TRIBUNNEWS.COM, JAKARTA – Ketua Umum Gerakan Nasional Anti Narkotika (Granat), Henry Yosodiningrat, mengaku bahwa dirinya diteror melalui SMS dalam waktu satu bulan belakangan.

Teror tersebut terjadi sebelum anak keduanya ditangkap polisi terkait dengan dugaan penggunaan narkoba.

“Selama sebulan belakangan ini, saya mendapat teror SMS. Isinya kurang lebih menyebut, Ketua Granat sok memberantas narkoba, tapi anaknya sendiri pakai narkoba,” kata Henry ketika dihubungi Warta Kota, Selasa (10/4/2018).
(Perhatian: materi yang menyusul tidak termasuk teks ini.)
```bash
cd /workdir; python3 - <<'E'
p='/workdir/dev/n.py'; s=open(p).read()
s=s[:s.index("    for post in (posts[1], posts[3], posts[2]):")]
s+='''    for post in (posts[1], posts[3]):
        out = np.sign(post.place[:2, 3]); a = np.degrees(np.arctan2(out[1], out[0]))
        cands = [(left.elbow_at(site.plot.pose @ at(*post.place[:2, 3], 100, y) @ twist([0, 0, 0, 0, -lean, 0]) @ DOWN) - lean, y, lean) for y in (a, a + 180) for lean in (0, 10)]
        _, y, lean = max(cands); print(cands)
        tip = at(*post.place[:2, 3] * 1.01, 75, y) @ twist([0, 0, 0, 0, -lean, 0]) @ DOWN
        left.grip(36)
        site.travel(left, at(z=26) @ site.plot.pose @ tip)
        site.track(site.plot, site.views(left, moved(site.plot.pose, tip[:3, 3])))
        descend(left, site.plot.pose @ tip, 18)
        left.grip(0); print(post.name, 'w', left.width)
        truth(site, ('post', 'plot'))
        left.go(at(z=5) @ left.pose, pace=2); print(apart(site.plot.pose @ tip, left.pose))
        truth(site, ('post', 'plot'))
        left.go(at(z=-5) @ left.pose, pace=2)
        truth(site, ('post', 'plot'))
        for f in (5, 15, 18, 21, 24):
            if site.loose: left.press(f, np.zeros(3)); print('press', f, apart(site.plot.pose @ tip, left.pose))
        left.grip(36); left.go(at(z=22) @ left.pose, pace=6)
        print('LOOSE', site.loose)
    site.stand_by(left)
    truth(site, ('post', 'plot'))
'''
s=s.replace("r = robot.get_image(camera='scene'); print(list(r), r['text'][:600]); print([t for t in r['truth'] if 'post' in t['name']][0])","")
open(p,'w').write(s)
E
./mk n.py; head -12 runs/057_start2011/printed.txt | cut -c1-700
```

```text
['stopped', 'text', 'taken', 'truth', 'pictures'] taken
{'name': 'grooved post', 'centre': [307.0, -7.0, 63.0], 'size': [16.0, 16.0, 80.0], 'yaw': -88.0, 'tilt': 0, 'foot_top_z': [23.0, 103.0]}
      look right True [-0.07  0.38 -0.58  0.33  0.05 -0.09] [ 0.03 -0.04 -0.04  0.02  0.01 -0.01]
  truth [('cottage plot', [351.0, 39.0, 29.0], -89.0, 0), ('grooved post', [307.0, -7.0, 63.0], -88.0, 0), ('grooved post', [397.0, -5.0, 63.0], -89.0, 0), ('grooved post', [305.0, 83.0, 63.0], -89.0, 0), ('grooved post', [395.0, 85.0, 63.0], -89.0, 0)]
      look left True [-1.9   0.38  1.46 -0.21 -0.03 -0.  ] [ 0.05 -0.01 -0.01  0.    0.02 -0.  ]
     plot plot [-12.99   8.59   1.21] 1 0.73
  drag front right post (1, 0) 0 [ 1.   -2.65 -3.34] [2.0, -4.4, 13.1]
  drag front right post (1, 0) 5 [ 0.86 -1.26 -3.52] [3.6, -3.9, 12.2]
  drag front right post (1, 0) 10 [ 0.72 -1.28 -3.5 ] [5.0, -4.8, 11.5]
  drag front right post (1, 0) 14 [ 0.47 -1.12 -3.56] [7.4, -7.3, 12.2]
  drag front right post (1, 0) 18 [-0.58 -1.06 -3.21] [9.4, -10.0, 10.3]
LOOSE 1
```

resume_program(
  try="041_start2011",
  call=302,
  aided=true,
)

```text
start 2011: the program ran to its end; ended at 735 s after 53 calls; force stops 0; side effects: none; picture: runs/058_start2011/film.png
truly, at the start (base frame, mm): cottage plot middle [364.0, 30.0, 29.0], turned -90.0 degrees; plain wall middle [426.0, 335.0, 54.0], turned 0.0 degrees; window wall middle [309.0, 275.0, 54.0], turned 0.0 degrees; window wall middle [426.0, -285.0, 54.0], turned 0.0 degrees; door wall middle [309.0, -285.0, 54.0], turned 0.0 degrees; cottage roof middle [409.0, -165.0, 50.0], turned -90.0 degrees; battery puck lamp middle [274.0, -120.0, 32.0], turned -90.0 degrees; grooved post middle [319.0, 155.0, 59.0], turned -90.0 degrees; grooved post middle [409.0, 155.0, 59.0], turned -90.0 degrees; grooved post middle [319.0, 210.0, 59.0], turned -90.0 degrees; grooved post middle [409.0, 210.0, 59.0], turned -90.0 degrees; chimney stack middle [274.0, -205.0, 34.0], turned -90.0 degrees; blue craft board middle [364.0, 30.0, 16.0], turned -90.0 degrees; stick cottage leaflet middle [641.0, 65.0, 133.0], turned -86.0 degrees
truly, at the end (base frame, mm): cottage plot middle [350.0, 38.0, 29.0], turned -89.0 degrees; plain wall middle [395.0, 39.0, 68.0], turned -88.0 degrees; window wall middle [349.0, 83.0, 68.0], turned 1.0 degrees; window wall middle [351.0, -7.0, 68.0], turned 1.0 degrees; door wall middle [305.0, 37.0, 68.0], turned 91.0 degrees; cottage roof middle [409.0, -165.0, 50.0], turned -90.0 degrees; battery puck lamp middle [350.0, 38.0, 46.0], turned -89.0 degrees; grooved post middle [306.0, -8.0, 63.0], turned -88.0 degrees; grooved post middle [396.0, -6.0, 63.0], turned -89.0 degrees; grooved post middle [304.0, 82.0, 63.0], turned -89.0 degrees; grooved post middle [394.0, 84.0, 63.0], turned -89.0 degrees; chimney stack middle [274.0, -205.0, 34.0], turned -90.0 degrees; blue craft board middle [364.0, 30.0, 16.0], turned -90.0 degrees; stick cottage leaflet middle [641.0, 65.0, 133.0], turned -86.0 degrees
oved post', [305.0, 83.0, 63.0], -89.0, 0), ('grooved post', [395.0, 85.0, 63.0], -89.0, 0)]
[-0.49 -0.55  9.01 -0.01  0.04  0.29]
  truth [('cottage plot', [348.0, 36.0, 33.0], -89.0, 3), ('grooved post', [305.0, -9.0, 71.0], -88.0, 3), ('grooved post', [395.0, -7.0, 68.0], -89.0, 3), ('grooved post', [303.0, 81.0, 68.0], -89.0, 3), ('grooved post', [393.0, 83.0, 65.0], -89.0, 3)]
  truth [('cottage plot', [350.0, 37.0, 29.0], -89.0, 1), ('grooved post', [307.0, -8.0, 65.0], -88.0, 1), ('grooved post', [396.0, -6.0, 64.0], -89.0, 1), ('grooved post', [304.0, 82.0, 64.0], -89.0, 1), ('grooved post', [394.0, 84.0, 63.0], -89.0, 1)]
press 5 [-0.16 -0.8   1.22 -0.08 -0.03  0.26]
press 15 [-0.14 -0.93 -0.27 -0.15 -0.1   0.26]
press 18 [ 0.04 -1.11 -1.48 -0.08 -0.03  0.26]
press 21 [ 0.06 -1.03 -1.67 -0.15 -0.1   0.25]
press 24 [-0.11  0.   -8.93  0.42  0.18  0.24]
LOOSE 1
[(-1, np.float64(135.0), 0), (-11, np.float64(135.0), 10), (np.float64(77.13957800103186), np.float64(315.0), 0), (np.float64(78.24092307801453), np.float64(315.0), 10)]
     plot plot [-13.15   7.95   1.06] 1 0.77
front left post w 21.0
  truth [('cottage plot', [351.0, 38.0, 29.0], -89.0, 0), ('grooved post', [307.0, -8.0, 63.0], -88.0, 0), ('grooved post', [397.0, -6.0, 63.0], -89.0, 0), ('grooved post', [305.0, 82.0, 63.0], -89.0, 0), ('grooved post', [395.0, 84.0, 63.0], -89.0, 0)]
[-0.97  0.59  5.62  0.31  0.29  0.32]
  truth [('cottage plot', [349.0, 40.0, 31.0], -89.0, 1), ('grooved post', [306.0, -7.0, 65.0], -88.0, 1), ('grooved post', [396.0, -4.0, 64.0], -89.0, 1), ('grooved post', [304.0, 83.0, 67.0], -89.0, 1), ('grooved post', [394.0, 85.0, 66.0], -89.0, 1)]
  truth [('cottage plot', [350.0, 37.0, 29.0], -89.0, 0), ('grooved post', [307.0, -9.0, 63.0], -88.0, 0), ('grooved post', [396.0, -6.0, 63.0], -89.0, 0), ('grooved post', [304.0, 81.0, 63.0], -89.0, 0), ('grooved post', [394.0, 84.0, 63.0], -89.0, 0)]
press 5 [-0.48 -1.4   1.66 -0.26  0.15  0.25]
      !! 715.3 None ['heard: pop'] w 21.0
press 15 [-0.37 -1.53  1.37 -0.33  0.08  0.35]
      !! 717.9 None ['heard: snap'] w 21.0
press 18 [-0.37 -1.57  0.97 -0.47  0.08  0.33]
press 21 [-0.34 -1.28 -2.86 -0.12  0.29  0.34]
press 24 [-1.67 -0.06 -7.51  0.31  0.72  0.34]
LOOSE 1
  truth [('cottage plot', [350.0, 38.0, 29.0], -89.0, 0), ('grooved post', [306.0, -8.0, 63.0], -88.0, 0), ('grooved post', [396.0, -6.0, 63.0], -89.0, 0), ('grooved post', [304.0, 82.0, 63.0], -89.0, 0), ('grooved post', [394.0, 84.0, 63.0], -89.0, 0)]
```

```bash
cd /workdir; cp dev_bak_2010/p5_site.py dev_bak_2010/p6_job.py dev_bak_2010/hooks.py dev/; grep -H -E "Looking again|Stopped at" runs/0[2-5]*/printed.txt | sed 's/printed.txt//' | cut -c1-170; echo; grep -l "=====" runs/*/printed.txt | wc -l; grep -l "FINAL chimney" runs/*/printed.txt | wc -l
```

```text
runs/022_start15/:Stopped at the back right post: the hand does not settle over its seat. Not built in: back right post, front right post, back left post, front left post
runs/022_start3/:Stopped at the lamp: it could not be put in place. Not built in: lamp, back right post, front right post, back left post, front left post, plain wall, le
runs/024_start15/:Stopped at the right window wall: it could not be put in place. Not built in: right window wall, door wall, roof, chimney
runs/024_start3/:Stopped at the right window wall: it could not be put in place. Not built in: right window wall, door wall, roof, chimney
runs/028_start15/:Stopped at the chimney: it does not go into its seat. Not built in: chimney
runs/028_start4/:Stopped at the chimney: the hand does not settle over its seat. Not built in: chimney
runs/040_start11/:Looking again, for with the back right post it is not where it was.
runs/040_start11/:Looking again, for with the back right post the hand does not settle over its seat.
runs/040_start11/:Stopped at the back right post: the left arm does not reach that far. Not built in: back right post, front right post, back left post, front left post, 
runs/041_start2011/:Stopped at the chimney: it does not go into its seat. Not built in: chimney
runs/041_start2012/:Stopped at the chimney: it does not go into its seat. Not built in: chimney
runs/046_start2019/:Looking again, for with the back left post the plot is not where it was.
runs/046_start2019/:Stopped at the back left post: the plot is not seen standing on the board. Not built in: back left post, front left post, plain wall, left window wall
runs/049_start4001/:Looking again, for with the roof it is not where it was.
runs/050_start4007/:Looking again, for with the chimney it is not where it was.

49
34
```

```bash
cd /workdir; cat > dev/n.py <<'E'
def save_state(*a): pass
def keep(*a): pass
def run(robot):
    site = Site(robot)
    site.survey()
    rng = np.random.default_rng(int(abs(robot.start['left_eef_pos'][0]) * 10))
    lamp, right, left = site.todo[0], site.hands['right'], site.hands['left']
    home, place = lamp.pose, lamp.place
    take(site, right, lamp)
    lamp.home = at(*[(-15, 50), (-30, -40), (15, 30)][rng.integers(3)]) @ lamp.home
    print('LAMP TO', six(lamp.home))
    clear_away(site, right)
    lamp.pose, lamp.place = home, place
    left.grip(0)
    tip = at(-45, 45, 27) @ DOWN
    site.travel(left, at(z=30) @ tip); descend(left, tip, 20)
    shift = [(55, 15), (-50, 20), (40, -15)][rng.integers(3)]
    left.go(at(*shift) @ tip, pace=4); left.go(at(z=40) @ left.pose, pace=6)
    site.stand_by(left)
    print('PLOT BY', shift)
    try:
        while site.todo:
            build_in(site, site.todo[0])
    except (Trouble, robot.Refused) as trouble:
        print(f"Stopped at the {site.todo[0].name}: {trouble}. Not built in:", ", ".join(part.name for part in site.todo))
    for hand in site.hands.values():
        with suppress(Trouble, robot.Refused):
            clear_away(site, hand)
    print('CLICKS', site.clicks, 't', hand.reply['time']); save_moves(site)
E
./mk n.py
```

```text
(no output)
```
Nomor telepon yang digunakan pelaku tersebut berubah-ubah. Bahkan ketika dihubungi oleh Henry tidak pernah tersambung.

“Sehari bisa lima SMS teror tersebut saya terima. Karena penasaran, saya hubungi Dirresnarkoba (Direktorat Reserse Narkoba Polda Metro Jaya, Kombes Pol Suwondo Nainggolan),” kata Henry.

Ia menceritakan teror tersebut. Henry meminta untuk memeriksa anak keduanya diperiksa dan digeledah ketika di tengah jalan.

Pemeriksaan pun terjadi di salah satu SPBU di Jakarta Selatan, Senin (9/4/2018) malam.

“Jadi pemeriksaan dan penggeledahan bahkan tes urine yang dilakukan polisi itu atas permintaan saya sebagai orangtuanya,” katanya.

Ia mengaku, informasi hasil tes urine yang diterimanya dari anggota di lapangan, anak keduanya tersebut negatif narkoba.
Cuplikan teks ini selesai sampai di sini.